Building a Secure Public API: Keys, OAuth, and Rate Limiting

Opening a public API is a trust exercise. You're giving external developers programmatic access to your users' data, and any security lapse can have catastrophic consequences. When we built Velocity's developer platform, we focused on three pillars: API keys with vel_ prefix and SHA-256 hashing, OAuth 2.0 with PKCE, and a sliding window rate limiter with tier-based limits.

API keys are the simplest auth method: generate a random 32-byte token, hash it with SHA-256, store the hash in the database, and return the plaintext key once. The vel_ prefix makes keys instantly recognizable and prevents accidental leaks (GitHub can scan for them). When a request arrives with an Authorization: Bearer vel_... header, we hash the incoming key and look up the hash. No plaintext keys ever touch the database.

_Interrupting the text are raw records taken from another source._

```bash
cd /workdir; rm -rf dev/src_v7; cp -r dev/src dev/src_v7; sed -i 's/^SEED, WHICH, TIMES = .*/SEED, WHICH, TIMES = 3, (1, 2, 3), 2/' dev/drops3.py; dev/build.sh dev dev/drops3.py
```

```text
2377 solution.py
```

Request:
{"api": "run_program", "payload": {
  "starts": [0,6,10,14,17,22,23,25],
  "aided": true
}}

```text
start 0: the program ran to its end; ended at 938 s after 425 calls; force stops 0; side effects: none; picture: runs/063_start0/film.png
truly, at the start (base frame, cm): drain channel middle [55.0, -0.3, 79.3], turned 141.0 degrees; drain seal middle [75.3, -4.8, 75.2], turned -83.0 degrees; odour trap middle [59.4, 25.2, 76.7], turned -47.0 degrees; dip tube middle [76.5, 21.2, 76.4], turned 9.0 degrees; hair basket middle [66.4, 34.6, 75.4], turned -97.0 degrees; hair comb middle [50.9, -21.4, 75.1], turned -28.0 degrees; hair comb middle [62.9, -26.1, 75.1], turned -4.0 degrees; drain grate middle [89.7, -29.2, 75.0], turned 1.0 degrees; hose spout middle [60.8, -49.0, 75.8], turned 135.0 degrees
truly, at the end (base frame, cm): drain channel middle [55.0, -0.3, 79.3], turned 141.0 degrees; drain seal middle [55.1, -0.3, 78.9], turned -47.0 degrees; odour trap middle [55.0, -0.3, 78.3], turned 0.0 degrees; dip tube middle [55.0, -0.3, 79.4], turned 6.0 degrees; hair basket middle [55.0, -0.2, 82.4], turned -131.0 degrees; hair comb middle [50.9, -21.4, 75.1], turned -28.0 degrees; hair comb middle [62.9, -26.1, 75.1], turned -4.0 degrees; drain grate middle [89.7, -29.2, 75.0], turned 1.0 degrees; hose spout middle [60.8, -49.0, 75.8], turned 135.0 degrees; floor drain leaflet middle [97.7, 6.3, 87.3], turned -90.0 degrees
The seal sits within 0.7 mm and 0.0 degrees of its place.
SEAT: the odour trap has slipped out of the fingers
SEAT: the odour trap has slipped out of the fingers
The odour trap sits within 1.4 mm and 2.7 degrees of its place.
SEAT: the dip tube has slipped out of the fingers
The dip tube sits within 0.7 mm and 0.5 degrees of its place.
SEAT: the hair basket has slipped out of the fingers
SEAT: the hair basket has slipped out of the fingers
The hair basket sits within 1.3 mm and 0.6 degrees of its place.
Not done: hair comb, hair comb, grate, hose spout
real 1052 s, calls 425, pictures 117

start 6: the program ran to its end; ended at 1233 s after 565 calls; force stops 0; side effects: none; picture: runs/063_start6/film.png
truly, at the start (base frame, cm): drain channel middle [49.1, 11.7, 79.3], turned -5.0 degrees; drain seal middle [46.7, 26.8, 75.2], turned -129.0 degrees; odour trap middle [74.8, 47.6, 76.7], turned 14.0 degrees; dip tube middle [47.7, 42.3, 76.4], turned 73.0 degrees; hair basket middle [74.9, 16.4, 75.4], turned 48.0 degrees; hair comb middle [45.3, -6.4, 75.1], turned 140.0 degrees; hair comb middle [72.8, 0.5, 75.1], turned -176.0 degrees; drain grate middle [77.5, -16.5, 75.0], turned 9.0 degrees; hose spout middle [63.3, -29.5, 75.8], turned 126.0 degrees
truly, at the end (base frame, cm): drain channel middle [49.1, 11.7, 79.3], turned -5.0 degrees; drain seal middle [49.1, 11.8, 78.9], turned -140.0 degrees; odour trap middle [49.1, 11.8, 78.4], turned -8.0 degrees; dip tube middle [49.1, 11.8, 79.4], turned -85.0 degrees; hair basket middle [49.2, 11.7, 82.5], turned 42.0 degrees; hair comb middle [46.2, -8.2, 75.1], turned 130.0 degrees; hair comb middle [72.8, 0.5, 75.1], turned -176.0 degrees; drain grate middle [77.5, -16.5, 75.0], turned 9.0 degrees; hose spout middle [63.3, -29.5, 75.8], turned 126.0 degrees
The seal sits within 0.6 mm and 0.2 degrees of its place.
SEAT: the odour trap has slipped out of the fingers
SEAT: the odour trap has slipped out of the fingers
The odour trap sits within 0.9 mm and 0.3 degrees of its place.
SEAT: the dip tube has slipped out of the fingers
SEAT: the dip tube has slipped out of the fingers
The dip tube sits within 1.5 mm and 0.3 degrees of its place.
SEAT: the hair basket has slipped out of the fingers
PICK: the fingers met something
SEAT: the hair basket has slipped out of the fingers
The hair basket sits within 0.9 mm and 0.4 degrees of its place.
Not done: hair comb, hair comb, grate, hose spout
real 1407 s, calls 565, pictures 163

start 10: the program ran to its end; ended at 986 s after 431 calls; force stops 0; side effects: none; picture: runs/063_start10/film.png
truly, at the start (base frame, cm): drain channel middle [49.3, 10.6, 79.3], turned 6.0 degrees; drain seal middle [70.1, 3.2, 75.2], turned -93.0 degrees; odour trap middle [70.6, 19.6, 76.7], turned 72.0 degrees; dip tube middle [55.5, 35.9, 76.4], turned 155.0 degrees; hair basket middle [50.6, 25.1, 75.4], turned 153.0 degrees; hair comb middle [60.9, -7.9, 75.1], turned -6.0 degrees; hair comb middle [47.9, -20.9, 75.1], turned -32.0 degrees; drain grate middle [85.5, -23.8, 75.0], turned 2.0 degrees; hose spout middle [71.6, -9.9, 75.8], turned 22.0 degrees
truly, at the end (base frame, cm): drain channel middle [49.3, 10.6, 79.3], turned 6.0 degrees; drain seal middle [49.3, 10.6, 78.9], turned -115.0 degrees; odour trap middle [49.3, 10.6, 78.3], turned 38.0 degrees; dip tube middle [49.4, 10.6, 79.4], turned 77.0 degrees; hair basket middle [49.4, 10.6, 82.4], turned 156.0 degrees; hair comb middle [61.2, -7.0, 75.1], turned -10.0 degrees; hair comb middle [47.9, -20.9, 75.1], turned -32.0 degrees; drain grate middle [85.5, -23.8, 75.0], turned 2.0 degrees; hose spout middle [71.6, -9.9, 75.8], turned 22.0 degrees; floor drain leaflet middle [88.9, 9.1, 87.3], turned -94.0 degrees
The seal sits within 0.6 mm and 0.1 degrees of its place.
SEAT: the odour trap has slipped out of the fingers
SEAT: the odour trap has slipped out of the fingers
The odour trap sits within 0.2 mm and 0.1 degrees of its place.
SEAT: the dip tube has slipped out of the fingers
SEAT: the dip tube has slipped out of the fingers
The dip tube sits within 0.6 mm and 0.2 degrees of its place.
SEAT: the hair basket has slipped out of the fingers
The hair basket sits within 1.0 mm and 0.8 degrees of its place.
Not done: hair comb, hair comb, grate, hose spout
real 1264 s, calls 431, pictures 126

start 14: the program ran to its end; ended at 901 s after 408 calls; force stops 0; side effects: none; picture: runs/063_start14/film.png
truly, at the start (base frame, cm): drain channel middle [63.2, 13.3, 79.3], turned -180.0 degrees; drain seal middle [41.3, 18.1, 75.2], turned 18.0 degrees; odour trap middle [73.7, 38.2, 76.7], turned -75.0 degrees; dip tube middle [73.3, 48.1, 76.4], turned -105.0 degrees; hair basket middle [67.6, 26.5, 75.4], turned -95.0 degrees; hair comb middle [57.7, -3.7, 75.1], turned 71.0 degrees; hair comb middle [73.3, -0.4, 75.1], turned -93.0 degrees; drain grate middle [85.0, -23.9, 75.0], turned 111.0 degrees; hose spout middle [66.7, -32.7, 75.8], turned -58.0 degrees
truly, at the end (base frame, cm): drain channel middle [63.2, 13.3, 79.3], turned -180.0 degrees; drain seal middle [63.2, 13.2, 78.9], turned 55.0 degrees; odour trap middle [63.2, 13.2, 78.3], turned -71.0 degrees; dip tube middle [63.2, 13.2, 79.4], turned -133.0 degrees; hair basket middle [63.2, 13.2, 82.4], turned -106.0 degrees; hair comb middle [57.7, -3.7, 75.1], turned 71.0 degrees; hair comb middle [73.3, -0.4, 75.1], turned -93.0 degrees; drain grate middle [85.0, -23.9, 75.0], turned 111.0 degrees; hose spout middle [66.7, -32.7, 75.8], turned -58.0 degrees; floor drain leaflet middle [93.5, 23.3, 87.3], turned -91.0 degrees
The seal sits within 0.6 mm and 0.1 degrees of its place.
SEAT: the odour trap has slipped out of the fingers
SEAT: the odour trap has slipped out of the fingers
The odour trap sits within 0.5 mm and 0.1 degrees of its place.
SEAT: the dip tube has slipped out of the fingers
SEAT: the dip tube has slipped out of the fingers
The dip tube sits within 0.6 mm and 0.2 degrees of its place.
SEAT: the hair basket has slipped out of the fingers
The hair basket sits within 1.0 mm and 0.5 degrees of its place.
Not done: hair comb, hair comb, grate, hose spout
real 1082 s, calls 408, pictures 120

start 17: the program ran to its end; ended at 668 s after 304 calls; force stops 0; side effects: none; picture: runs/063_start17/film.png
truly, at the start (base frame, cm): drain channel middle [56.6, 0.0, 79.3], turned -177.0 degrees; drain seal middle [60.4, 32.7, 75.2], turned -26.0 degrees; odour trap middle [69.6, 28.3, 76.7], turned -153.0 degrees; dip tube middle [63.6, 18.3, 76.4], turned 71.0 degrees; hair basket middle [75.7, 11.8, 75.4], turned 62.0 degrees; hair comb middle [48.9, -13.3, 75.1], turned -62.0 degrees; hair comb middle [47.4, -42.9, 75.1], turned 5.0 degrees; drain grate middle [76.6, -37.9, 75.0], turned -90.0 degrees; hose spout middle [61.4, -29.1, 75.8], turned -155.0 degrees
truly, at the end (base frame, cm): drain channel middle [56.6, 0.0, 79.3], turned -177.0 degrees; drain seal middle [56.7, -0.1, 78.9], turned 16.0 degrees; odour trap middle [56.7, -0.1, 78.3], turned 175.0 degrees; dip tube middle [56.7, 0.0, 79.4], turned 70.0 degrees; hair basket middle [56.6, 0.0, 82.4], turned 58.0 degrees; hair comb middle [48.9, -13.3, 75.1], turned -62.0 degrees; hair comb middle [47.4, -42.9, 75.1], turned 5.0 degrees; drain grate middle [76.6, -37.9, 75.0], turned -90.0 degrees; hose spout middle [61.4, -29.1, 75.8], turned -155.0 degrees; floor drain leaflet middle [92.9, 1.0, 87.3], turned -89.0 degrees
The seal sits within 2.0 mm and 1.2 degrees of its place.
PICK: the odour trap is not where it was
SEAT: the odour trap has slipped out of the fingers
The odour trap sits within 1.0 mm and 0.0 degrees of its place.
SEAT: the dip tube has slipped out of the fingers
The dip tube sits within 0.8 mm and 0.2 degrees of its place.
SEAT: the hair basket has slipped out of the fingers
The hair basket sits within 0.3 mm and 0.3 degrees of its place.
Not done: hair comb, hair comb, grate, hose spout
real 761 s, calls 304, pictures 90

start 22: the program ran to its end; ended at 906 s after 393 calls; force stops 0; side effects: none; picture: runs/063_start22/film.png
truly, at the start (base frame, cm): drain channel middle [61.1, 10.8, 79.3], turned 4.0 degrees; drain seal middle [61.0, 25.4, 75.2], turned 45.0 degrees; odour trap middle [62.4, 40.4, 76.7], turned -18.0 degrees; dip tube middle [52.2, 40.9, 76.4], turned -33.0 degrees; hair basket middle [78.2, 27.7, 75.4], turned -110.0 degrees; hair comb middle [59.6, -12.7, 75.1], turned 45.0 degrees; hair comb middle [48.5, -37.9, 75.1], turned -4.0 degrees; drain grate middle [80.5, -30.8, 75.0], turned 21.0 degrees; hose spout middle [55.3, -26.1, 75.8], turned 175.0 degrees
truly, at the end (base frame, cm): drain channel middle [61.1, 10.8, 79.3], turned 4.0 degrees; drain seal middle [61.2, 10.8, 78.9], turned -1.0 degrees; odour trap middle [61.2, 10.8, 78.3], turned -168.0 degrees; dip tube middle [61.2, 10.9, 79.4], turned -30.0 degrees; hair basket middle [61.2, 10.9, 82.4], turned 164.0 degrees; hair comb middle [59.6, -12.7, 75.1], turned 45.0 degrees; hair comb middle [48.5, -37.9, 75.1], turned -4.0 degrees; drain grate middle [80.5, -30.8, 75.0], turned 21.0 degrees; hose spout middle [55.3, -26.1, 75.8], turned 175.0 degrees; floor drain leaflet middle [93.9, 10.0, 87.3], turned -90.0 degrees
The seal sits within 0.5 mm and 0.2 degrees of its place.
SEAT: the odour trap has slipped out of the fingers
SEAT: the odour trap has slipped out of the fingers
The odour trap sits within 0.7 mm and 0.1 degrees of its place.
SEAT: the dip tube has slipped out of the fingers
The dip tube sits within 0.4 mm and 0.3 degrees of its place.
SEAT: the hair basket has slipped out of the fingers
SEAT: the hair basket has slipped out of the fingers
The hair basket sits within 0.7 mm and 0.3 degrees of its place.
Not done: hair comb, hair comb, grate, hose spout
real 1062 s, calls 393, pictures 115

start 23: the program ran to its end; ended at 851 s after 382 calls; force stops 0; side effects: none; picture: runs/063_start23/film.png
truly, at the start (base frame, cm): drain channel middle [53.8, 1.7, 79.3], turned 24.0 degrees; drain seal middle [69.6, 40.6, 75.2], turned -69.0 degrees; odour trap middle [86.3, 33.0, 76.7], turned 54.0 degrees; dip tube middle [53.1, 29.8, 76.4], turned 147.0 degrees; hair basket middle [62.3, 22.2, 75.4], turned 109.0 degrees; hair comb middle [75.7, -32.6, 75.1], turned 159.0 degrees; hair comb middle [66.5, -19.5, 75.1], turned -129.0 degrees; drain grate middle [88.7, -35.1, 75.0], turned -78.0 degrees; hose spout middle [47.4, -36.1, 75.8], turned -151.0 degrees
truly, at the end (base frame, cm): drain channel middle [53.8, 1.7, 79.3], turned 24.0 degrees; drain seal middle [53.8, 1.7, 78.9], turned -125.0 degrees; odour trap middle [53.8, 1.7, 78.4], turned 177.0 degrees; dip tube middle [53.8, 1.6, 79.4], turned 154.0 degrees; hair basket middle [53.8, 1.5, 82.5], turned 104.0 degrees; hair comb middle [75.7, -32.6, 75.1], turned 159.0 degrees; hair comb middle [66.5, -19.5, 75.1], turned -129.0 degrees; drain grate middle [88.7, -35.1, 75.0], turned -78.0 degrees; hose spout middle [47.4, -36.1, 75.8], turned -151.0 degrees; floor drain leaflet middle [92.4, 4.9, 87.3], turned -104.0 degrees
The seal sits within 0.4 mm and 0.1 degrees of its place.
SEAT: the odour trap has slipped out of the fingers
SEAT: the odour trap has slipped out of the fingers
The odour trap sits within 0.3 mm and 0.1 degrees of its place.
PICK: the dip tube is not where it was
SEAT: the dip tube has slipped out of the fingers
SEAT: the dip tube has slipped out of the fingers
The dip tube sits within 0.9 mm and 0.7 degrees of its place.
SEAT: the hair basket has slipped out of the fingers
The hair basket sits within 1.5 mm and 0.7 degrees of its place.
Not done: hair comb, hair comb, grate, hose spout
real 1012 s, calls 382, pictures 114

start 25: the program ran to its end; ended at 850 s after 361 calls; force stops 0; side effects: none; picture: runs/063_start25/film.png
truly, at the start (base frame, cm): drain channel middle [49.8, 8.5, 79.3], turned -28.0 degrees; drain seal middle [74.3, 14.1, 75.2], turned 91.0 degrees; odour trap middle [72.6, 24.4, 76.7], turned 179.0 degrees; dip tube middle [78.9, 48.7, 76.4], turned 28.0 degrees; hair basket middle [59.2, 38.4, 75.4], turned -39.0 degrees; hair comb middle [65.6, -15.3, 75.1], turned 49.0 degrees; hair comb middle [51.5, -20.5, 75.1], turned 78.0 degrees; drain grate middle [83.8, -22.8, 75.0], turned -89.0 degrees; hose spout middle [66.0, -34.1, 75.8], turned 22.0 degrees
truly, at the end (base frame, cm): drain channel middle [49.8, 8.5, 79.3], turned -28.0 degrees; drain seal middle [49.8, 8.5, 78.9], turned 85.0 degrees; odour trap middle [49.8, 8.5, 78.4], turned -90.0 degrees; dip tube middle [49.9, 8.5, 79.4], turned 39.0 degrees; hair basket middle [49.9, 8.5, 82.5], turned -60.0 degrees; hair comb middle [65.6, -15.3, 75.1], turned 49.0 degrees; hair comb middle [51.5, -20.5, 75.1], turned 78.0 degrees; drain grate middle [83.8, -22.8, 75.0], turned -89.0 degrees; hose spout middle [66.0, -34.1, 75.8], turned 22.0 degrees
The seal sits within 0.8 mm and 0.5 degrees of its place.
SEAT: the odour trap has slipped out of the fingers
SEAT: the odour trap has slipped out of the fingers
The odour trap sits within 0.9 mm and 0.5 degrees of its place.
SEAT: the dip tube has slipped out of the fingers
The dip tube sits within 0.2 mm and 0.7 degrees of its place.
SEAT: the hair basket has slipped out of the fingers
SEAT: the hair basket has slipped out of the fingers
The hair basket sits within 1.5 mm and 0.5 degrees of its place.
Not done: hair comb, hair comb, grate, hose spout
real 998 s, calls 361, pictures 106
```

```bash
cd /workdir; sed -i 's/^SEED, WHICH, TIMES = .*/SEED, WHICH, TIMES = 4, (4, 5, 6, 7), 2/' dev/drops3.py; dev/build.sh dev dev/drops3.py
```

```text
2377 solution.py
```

OAuth 2.0 is the standard for third-party integrations. We implemented the authorization code flow with PKCE (Proof Key for Code Exchange) to protect against interception attacks. The flow is: (1) client redirects user to /oauth/authorize with code_challenge, (2) user consents and we generate an authorization code, (3) client exchanges code + code_verifier for access/refresh tokens. PKCE ensures only the original client can redeem the code.

Scopes control what each token can access. We support 15+ scopes like issues:read, issues:write, projects:read, etc. The GraphQL context includes a scopes array, and resolvers call requireScope('issues:write') to enforce permissions. Wildcard scopes (issues:*) and admin scopes (admin) are also supported for internal tooling.

Rate limiting prevents abuse and ensures fair usage. We built a sliding window rate limiter using Redis (or in-memory Map for development) that tracks request counts per identifier (IP, API key, or OAuth token) over a rolling window. Limits are tier-based: public endpoints get 60 req/min, API keys get 300 req/min, OAuth tokens get 300 req/min, and authenticated sessions get 100 req/min. Exceeded limits return 429 Too Many Requests with Retry-After headers.

The rate limiter runs as middleware before GraphQL execution. It increments the counter, checks the limit, and either allows the request or rejects it. The sliding window algorithm is more forgiving than fixed windows—it smooths out bursts and avoids the "thundering herd" problem at window boundaries. We use the current timestamp divided by window size as the bucket key.

These three layers—API keys, OAuth, and rate limiting—form a defense in depth. No single mechanism is perfect, but together they provide robust security for our public API. We also log every API request (identifier, scopes, query, latency) for auditing and abuse detection. If you're building a public API, don't skimp on auth and rate limiting—they're the foundation of trust.